On the contrary, “The Harder They Fall” seems determined to correct the record. Manifest Destiny may have been a uniquely Anglo-Saxon concept, but white people weren’t alone in the westward expansion that followed the Civil War — no matter what the vast majority of movies about that time period would have you believe. In fact, many historians estimate that more than a quarter of the era’s cowboys were Black, and so the idea of making a straightforward Western about two rival factions of African-American outlaws shouldn’t require any stretch of the imagination. This isn’t “Hamilton.” A revenge saga about Nat Love (Jonathan Majors) hunting down the ruthless man who killed his parents (Idris Elba) isn’t woke just because Hollywood has been sleepwalking through the same blinkered vision of the past since the glory days of John Ford.

Of course even Ford once made a Western starring Woody Strode, but Samuel’s film doesn’t grapple with race to the same degree as precursors like “Sergeant Rutledge” or Sidney Poitier’s “Buck and the Preacher.” Likewise, “The Harder They Fall” wears its modernity with a much lighter touch than Blaxploitation classics like “Thomasine and Bushrod” or “The Legend of Black Charley.” While the real Cherokee Bill probably never called any of his victims a “motherfucker,” and the actual Stagecoach Mary was too busy delivering the mail with a loaded shotgun under each arm to ever sing glittery R&B slow jams at the brothel she owns in this movie, such occasional flourishes of 21st century flash do more to bring the past into the present than they do the present into the past. They’re accents, not asterisks (which isn’t to diminish the magic of an original soundtrack that also includes new songs by Ms. Lauryn Hill, Alice Smith, Samuel’s brother Seal, and the director himself, who additionally wrote the film’s percussive funk score and deploys all of this music with a finesse that only makes you listen closer to the film’s historical overtones).

This is the biggest, poppiest, and most star-studded Black Western ever made — a film whose rare signs of whiteness are only used for comedic effect — and its ontological and historical power alike are both rooted in the fact that it refuses to justify its conceit beyond those opening 10 seconds. These people existed, in one form or another, and it’s a lot of fun to see which of them still do by the time they’ve all run out of bullets.
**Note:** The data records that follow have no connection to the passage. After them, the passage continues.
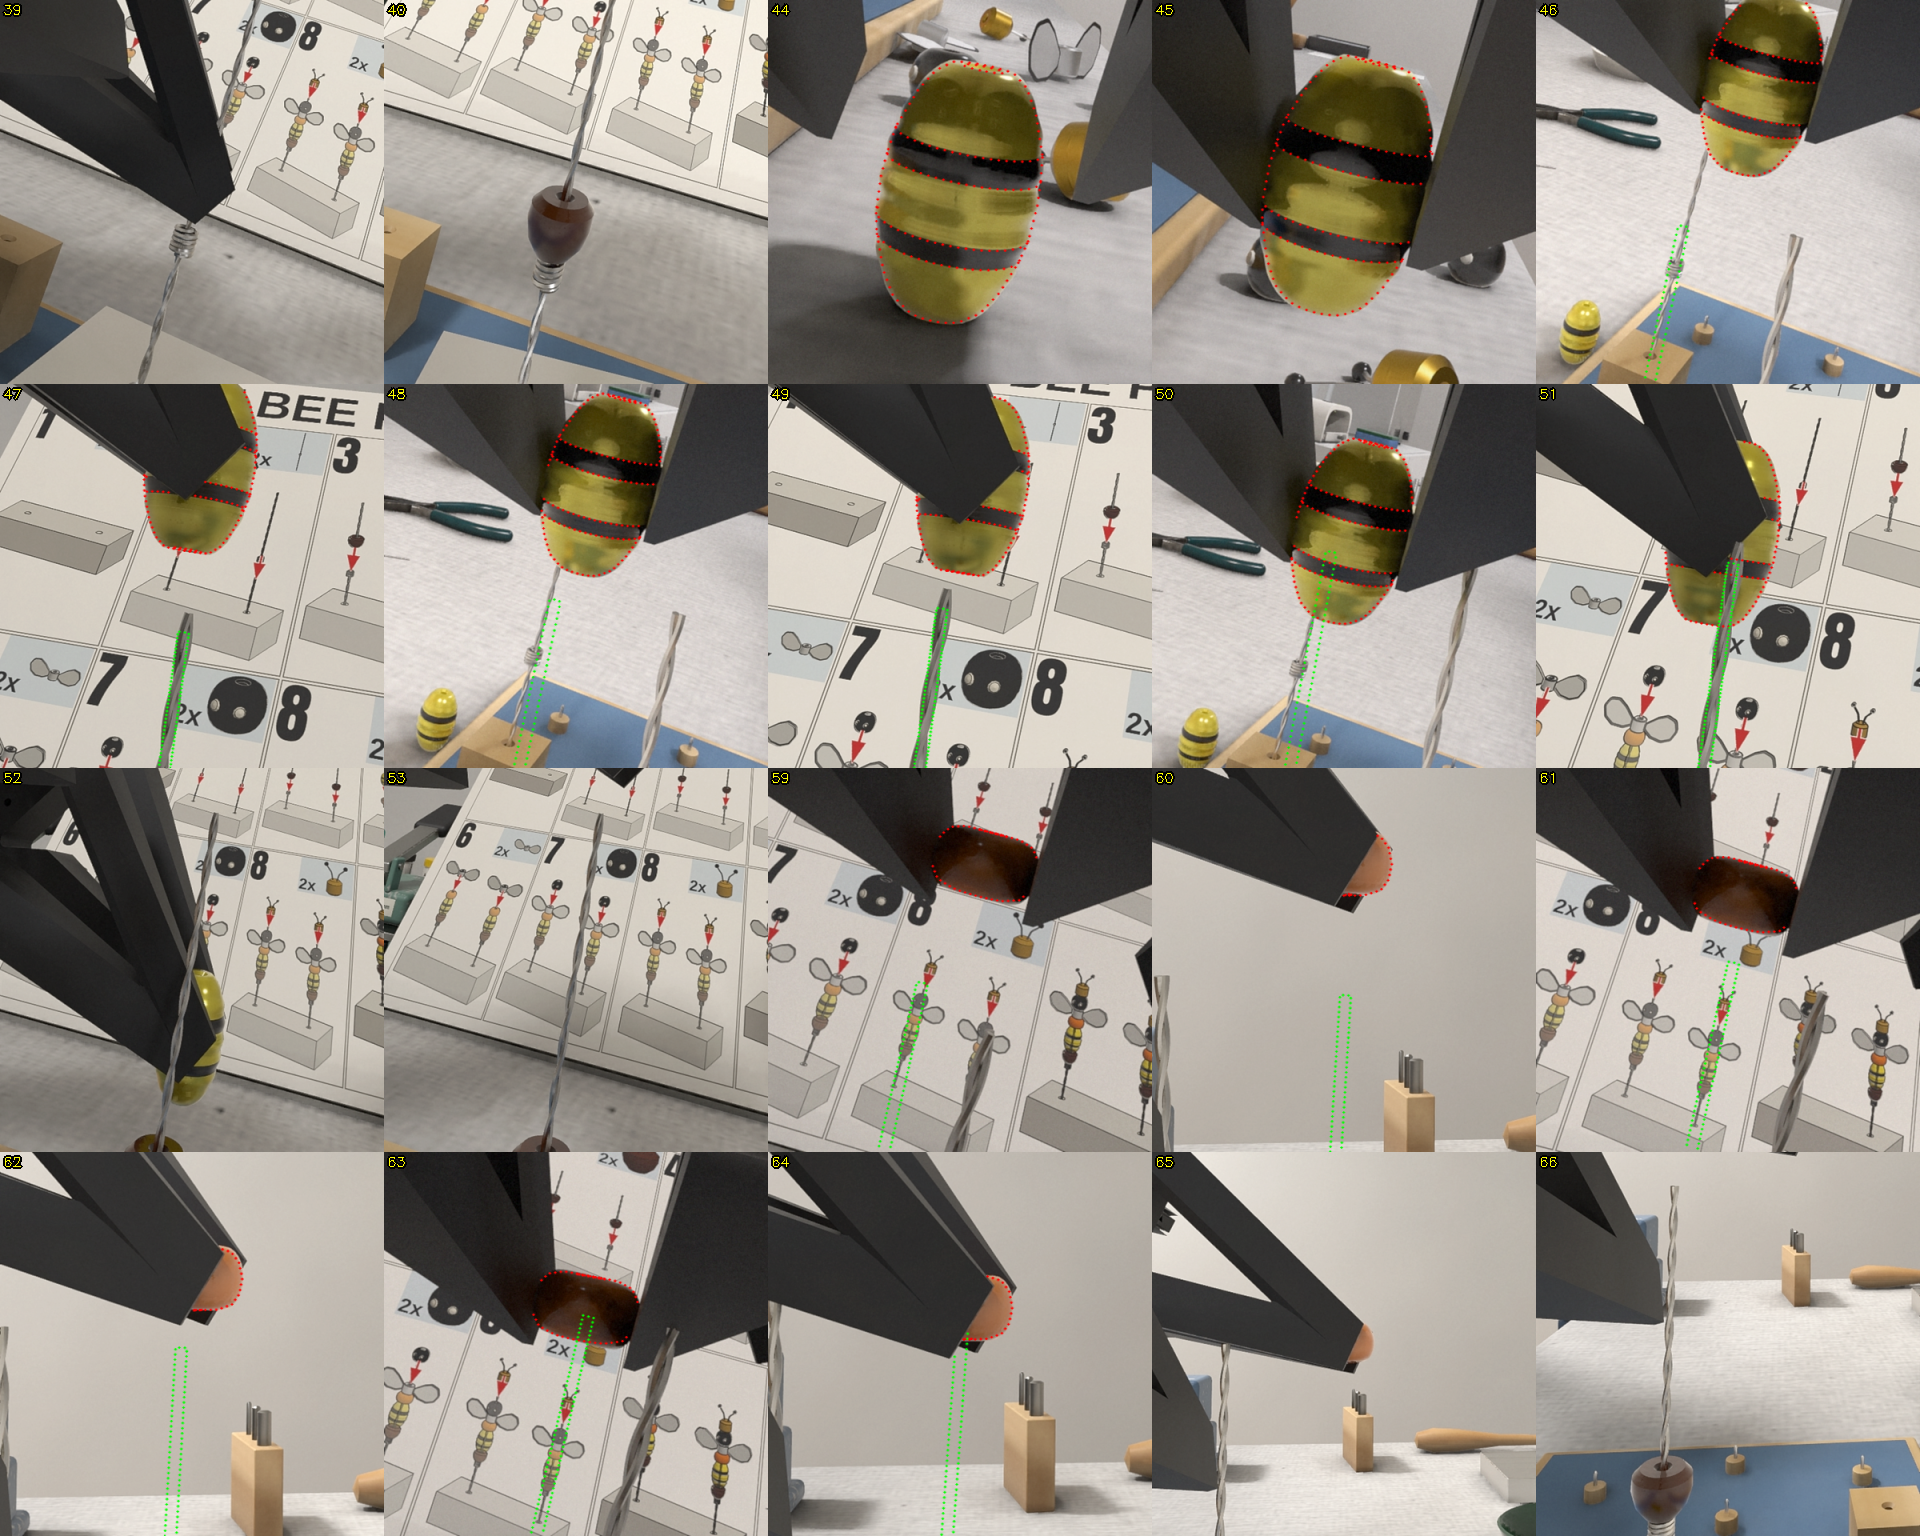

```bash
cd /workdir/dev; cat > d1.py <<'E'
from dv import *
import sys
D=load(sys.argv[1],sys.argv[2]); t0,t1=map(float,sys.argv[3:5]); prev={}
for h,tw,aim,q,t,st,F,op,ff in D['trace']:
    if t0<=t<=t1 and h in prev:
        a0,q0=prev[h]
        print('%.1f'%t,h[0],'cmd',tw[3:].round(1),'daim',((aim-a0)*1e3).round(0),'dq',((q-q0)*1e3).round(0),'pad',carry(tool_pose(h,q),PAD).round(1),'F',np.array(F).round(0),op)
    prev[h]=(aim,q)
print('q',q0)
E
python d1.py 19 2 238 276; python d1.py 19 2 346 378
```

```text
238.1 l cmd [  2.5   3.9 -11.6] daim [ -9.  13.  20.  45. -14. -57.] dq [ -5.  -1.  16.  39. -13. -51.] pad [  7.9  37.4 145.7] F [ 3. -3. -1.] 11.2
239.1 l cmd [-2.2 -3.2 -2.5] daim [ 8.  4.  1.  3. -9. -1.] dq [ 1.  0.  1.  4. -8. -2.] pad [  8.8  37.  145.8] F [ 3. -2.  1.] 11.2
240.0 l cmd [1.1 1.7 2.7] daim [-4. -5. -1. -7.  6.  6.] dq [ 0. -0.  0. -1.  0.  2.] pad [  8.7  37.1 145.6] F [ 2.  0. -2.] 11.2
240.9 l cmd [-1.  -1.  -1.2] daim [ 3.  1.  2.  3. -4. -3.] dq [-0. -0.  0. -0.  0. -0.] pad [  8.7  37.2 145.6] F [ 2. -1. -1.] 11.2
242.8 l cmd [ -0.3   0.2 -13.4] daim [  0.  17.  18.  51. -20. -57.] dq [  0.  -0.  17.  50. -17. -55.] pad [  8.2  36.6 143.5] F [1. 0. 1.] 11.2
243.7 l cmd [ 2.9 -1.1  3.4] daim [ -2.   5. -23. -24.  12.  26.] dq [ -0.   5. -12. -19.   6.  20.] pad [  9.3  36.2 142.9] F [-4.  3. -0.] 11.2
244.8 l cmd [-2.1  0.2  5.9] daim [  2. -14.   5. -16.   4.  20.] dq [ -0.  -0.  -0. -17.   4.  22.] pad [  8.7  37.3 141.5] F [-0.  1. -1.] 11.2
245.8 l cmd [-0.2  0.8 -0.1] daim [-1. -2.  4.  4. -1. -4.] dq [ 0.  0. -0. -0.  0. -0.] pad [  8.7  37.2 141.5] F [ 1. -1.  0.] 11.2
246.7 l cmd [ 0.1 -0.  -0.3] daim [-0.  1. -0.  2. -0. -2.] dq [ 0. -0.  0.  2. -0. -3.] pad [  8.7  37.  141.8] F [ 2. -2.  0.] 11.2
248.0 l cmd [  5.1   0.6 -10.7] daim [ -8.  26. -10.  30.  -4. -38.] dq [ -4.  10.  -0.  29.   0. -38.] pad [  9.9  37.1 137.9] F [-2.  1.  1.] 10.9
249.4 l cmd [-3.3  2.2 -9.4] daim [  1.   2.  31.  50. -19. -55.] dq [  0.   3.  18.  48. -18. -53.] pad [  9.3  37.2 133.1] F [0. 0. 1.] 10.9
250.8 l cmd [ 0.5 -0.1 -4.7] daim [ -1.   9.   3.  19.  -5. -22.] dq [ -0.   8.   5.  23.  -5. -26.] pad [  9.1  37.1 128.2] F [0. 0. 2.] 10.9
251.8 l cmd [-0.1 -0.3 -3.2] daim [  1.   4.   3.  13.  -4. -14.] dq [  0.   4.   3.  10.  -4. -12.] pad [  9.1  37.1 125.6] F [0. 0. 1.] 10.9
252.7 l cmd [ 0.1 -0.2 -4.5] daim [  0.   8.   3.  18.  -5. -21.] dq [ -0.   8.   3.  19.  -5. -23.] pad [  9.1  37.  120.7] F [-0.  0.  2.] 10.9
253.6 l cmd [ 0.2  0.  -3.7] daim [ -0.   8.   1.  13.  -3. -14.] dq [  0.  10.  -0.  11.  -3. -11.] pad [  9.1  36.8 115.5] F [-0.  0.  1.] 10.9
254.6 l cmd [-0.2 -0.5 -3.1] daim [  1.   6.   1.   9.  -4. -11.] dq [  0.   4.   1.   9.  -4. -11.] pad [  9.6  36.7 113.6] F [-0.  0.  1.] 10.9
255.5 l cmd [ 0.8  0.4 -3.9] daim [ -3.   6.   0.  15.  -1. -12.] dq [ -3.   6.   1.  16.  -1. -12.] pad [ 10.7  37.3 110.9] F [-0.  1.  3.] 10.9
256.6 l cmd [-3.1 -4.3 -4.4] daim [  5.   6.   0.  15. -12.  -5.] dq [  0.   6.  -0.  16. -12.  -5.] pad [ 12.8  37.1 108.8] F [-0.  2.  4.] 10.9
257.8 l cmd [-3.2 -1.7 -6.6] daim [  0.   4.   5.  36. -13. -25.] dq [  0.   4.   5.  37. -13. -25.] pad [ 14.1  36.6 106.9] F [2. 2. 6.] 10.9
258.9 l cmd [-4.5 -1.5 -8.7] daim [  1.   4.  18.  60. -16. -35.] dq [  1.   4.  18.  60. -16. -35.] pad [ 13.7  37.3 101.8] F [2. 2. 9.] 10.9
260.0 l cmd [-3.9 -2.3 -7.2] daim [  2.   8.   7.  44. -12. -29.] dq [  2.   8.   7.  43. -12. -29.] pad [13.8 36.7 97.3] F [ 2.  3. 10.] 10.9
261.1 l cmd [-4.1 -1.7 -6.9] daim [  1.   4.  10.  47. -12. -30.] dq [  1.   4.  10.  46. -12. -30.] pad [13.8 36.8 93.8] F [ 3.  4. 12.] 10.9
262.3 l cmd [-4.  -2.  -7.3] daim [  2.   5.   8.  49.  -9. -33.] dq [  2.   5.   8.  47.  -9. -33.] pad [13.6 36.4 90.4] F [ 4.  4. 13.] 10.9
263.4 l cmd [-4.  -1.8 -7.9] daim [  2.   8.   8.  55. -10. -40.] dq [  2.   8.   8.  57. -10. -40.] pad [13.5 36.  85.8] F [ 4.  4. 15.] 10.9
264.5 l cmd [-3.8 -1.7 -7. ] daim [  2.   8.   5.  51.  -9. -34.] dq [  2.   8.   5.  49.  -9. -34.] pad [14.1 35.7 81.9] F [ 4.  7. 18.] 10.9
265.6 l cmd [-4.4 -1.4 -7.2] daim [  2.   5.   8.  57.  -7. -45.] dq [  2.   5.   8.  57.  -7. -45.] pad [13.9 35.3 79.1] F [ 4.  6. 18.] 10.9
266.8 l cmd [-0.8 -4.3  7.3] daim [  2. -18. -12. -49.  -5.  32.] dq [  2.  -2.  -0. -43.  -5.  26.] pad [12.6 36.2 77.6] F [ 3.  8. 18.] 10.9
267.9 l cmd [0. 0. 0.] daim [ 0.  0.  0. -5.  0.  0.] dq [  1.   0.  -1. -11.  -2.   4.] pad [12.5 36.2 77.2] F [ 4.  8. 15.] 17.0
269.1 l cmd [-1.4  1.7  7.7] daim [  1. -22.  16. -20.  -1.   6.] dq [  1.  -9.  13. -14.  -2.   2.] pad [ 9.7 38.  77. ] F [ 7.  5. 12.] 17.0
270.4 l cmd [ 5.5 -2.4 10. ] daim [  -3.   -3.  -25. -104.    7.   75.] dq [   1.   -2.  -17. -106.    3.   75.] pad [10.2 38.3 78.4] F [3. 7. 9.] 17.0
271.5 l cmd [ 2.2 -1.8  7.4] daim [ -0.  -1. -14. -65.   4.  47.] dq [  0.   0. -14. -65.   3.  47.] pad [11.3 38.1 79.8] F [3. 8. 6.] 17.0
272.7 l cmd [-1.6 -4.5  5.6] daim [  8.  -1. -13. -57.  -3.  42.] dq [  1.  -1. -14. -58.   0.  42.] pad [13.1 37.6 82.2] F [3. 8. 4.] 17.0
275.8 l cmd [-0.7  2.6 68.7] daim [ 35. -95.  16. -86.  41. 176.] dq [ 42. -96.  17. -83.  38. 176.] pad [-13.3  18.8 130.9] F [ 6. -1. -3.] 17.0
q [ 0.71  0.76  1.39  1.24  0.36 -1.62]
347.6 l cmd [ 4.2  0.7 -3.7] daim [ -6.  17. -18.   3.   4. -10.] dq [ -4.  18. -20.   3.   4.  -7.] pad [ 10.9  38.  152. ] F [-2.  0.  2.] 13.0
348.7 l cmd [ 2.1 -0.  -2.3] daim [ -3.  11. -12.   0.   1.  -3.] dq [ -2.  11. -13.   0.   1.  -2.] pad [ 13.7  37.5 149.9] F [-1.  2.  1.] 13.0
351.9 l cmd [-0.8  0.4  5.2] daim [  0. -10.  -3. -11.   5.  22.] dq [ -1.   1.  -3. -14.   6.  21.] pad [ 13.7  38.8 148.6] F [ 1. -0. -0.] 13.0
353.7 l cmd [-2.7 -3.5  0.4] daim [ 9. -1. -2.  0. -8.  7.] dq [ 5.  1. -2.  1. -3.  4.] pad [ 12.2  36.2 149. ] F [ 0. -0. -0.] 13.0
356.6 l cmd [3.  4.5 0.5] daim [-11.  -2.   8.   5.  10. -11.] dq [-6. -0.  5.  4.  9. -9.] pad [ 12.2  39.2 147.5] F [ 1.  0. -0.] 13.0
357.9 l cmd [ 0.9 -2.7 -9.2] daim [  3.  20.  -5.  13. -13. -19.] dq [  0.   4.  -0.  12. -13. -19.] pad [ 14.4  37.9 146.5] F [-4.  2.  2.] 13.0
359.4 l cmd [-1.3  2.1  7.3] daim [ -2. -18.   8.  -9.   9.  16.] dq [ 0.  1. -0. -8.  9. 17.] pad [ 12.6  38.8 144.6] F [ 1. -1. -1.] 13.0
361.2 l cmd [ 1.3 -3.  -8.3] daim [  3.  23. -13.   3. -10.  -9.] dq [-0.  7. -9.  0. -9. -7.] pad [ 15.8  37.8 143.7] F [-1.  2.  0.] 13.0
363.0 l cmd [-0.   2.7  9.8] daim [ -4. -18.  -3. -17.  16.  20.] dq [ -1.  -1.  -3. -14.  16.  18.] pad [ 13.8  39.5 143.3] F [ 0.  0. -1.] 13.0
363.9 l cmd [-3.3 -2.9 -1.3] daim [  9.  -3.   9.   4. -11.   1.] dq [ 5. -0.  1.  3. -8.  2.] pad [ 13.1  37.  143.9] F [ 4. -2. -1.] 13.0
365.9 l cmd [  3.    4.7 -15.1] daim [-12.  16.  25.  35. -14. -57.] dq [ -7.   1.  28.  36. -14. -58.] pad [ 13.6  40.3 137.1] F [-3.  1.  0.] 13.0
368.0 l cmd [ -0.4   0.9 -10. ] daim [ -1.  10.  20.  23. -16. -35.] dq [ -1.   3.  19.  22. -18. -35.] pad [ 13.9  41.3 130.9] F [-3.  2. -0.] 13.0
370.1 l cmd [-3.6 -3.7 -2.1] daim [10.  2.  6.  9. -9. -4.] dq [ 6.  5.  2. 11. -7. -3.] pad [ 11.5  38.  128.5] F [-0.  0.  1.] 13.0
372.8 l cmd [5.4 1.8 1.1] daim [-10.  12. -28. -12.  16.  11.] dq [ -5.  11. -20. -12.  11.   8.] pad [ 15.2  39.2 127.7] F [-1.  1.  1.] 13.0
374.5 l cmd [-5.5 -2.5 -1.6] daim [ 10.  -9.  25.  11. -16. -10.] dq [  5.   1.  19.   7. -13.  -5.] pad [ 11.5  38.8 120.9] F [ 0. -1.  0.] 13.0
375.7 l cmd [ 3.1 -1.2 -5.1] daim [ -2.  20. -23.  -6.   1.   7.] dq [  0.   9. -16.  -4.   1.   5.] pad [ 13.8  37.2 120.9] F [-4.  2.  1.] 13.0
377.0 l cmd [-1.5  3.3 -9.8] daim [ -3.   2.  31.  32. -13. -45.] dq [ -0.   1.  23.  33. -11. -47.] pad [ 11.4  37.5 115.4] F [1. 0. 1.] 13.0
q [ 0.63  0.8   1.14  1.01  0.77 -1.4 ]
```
The plot is the stuff of a standard-issue Western from the moment it kicks off, but there’s a good reason why the genre has always leathered so well (Samuel and co-writer Boaz Yakin have one big twist up their sleeve, which they save for so long that its impact has faded by the time it comes out). It starts by taking the legend of Nat Love in an unexpected direction, as “The Harder They Fall” borrows the slave-turned-cowboy’s famous defiant streak and scrambles it into a very different origin story. Here, Nat is a young boy whose idyllic home life on the prairie is turned upside down when mean ol’ Rufus Buck (Elba) busts down the door, murders both of his parents in cold blood, and carves a cross into Nat’s forehead.

When the story picks up some years later, Nat (Majors) has become the head of his own band of outlaws — outlaws who rassle up other outlaws in order to do some good for the world as they wait to settle the score with the baddest man around. Rufus has been in jail ever since a deputy U.S. marshal put him there (Bass Reeves is played by a pistol-slinging Delroy Lindo, here reuniting with his “Da 5 Bloods” co-star Majors for a part that’s every bit as good as “a pistol-slinging Delroy Lindo” makes it sound), but there’s a plan afoot to bust him out.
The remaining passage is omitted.